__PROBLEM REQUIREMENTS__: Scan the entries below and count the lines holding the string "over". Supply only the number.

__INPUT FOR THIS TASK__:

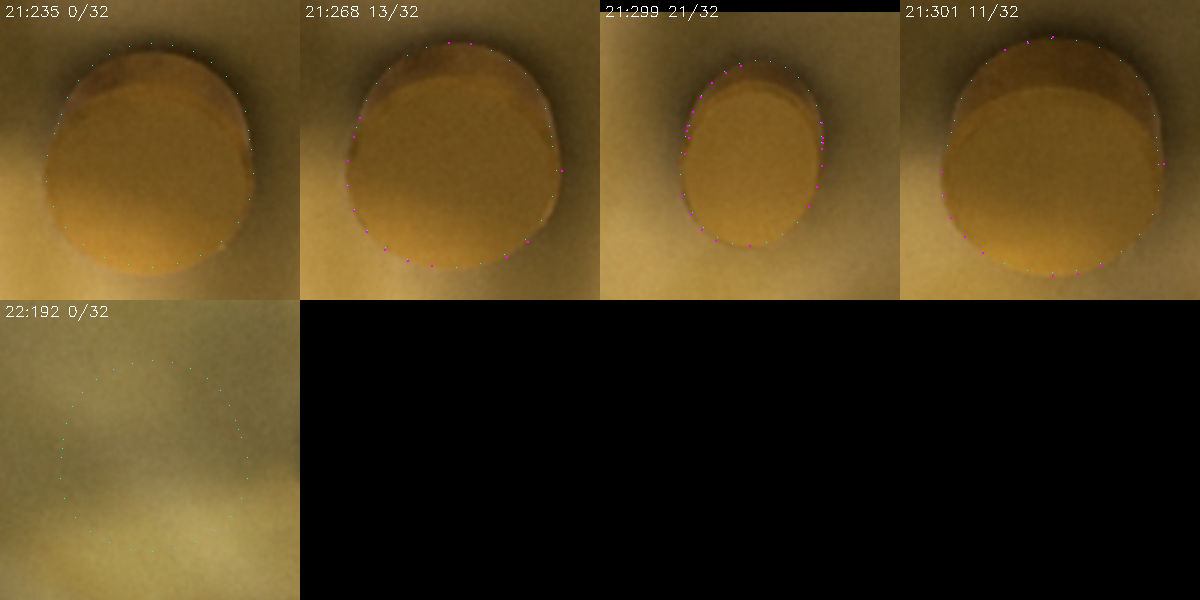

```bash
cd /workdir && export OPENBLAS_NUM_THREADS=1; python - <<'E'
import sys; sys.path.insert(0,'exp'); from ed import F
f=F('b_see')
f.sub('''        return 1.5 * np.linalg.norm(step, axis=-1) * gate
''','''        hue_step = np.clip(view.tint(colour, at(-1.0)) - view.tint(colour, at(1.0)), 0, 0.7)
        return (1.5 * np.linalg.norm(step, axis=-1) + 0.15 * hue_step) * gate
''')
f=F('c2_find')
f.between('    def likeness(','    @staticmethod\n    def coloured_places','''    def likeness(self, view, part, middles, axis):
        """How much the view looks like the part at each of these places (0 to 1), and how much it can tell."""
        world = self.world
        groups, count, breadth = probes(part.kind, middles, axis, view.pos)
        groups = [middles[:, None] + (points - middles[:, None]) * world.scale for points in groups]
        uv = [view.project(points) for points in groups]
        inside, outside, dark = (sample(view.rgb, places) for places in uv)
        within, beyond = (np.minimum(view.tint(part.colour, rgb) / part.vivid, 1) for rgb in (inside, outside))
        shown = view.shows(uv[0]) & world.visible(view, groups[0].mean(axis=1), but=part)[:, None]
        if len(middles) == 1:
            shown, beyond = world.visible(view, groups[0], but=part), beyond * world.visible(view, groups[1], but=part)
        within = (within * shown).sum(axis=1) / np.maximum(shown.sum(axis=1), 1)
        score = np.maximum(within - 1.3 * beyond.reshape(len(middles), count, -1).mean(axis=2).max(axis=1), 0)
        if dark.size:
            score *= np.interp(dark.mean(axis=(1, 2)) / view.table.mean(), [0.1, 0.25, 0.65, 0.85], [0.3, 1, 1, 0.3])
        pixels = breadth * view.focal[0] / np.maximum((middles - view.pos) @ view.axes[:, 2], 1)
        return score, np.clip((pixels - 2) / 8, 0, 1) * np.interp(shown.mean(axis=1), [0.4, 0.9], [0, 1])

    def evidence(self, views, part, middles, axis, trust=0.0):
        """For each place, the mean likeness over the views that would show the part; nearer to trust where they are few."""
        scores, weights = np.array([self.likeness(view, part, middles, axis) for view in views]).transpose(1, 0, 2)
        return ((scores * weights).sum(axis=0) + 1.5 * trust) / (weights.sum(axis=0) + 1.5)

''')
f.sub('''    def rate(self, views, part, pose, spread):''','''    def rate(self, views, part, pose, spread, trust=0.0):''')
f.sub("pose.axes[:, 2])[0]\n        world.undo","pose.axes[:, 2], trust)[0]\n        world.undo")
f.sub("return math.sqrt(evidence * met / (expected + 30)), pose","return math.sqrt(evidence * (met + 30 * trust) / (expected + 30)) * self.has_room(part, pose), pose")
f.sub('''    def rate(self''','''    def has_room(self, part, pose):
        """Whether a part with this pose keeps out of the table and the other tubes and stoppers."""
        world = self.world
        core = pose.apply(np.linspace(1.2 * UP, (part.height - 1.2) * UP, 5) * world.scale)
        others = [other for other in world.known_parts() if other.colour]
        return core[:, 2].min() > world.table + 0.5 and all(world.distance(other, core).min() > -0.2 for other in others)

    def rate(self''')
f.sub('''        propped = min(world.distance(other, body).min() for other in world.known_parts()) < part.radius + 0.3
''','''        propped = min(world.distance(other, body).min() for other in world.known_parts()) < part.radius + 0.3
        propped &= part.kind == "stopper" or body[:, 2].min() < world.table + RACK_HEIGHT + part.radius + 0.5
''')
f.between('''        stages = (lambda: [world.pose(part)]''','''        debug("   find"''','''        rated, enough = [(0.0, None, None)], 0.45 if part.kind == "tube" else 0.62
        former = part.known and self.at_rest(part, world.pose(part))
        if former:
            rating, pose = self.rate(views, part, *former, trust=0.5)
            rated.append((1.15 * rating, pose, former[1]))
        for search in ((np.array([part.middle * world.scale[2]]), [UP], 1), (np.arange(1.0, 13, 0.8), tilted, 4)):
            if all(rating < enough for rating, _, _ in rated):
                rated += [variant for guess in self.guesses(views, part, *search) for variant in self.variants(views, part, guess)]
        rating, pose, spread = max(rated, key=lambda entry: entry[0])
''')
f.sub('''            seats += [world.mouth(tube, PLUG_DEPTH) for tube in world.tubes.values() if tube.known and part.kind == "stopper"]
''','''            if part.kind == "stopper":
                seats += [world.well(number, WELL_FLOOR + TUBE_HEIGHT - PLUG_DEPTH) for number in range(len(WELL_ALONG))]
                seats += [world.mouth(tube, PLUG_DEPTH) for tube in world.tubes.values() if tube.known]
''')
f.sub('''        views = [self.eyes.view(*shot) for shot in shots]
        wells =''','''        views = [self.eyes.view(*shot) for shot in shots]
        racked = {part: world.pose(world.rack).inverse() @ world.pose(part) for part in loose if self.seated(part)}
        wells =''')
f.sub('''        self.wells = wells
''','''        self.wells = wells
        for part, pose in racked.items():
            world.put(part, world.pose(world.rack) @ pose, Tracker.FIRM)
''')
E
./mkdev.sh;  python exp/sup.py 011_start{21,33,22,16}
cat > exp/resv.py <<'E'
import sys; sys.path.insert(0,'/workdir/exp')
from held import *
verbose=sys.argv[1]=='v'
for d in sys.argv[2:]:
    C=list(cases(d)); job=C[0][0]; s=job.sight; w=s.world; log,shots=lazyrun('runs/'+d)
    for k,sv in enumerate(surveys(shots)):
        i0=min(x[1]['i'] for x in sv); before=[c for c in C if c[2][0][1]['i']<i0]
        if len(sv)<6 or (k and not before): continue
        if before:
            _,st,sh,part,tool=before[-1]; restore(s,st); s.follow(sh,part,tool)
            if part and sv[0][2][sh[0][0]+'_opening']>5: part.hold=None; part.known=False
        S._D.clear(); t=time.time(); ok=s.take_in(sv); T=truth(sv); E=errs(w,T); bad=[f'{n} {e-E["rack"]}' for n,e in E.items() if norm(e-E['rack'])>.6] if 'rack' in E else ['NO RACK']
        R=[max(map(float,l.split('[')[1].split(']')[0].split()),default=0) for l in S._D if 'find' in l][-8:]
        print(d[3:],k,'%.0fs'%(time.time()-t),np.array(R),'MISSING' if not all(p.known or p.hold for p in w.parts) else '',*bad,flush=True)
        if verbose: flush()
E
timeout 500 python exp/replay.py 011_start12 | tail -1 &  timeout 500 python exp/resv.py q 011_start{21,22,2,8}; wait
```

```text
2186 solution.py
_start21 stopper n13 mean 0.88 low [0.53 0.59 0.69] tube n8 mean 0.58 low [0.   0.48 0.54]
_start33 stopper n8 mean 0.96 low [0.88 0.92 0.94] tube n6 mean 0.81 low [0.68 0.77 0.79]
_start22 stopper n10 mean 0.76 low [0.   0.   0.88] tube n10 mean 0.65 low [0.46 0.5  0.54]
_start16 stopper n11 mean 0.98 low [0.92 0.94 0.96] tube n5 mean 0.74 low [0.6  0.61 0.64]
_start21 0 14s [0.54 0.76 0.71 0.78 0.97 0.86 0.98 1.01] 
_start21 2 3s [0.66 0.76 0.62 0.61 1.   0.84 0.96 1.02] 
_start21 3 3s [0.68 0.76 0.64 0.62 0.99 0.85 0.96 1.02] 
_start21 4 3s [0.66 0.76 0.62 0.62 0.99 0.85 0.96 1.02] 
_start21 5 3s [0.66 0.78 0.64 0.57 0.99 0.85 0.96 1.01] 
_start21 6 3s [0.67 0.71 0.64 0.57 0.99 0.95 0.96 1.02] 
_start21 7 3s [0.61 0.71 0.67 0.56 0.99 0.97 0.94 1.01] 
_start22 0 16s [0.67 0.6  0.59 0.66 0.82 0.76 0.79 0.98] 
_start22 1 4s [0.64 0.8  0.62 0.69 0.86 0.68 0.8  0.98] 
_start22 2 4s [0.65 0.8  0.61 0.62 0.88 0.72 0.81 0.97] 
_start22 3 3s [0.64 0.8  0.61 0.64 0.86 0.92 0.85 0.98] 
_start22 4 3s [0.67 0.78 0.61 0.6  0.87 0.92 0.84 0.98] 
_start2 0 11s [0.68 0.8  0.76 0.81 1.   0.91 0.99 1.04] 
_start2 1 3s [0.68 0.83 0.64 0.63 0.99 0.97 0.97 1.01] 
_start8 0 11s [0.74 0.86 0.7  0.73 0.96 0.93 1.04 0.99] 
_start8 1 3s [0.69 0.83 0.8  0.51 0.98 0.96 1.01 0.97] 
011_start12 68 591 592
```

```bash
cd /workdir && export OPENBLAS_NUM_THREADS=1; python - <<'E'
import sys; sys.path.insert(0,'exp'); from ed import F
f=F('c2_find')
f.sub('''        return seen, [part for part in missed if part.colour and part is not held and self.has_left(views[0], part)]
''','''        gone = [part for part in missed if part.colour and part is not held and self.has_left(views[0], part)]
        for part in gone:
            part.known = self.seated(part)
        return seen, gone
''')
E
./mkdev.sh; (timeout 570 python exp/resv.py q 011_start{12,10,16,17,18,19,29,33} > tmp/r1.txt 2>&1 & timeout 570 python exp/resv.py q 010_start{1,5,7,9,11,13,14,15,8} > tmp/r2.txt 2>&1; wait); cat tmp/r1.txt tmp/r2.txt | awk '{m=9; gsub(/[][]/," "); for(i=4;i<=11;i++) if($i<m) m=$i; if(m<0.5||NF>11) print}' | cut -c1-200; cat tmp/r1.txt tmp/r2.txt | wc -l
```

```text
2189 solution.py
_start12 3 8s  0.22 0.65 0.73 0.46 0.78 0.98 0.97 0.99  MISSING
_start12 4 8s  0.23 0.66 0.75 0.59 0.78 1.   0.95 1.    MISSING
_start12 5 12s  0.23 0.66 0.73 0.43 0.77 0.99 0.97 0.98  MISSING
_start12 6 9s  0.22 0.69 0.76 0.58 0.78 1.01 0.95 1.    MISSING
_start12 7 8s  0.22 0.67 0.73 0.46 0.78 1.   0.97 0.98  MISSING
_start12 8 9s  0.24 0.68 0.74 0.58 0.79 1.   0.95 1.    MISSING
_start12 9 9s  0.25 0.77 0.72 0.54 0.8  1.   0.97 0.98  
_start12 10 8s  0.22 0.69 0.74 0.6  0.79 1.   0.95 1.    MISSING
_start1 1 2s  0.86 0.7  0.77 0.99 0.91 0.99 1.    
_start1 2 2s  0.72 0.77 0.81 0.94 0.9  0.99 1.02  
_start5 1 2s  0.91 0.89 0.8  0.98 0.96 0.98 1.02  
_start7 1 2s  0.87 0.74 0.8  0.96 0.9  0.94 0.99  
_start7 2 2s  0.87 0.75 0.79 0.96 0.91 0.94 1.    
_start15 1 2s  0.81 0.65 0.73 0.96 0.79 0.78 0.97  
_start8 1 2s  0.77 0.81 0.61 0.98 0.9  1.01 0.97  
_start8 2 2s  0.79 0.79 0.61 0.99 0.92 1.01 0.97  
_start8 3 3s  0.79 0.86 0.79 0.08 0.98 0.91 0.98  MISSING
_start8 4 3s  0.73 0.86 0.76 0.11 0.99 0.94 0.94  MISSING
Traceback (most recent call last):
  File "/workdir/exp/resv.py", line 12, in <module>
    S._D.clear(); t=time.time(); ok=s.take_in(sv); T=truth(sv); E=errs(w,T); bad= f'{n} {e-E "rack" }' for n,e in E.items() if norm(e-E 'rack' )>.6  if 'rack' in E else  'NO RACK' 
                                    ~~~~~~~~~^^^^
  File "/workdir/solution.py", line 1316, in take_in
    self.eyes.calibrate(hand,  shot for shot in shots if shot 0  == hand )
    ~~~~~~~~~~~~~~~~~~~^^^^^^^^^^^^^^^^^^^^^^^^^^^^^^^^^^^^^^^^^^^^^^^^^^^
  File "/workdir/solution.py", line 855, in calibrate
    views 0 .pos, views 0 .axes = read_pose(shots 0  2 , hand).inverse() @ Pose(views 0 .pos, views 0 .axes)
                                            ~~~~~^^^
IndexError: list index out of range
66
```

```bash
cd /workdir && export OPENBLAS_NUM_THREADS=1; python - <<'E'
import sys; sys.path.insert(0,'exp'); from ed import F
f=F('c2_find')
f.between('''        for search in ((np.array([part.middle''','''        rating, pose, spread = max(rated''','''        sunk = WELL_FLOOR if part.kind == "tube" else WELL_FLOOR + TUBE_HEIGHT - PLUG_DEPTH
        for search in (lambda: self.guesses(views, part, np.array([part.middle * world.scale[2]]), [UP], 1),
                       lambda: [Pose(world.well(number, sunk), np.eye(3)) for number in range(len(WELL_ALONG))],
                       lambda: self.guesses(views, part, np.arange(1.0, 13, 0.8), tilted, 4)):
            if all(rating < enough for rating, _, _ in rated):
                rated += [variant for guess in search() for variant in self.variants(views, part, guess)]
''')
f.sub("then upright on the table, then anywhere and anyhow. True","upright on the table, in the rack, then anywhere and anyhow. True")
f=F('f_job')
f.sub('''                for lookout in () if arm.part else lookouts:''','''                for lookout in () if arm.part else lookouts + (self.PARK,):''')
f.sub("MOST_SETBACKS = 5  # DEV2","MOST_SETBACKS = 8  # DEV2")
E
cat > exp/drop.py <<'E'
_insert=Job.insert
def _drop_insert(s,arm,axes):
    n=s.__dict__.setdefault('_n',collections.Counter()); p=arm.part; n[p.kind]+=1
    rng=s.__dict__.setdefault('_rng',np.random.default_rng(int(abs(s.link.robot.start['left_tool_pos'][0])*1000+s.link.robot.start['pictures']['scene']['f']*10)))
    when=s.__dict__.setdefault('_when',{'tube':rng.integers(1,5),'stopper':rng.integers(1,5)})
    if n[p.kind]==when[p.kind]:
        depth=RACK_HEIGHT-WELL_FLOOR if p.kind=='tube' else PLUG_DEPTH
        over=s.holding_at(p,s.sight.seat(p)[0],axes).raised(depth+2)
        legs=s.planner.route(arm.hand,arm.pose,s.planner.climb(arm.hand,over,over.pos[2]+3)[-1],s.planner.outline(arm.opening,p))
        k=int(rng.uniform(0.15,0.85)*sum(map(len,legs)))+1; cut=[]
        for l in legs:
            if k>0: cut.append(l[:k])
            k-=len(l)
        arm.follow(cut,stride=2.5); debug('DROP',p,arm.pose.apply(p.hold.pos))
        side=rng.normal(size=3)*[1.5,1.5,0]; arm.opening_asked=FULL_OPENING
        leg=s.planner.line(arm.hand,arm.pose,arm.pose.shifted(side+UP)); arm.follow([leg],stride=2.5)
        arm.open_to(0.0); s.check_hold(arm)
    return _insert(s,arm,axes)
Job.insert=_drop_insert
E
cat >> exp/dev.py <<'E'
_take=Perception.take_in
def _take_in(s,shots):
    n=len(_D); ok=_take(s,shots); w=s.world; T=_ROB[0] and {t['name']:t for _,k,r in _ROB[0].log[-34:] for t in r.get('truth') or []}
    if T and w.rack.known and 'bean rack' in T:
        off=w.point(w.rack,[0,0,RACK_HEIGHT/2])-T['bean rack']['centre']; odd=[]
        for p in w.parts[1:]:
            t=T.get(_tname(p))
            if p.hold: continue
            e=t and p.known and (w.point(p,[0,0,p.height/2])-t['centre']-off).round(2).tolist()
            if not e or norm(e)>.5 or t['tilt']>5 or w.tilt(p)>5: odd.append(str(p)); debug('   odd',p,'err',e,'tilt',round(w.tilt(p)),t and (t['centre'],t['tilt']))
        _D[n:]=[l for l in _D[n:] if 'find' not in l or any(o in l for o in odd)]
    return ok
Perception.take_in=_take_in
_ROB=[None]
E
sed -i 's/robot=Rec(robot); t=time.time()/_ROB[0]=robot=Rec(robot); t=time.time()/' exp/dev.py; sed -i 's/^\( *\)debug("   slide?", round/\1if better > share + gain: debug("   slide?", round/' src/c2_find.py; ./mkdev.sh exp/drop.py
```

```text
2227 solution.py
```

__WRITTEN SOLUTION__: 3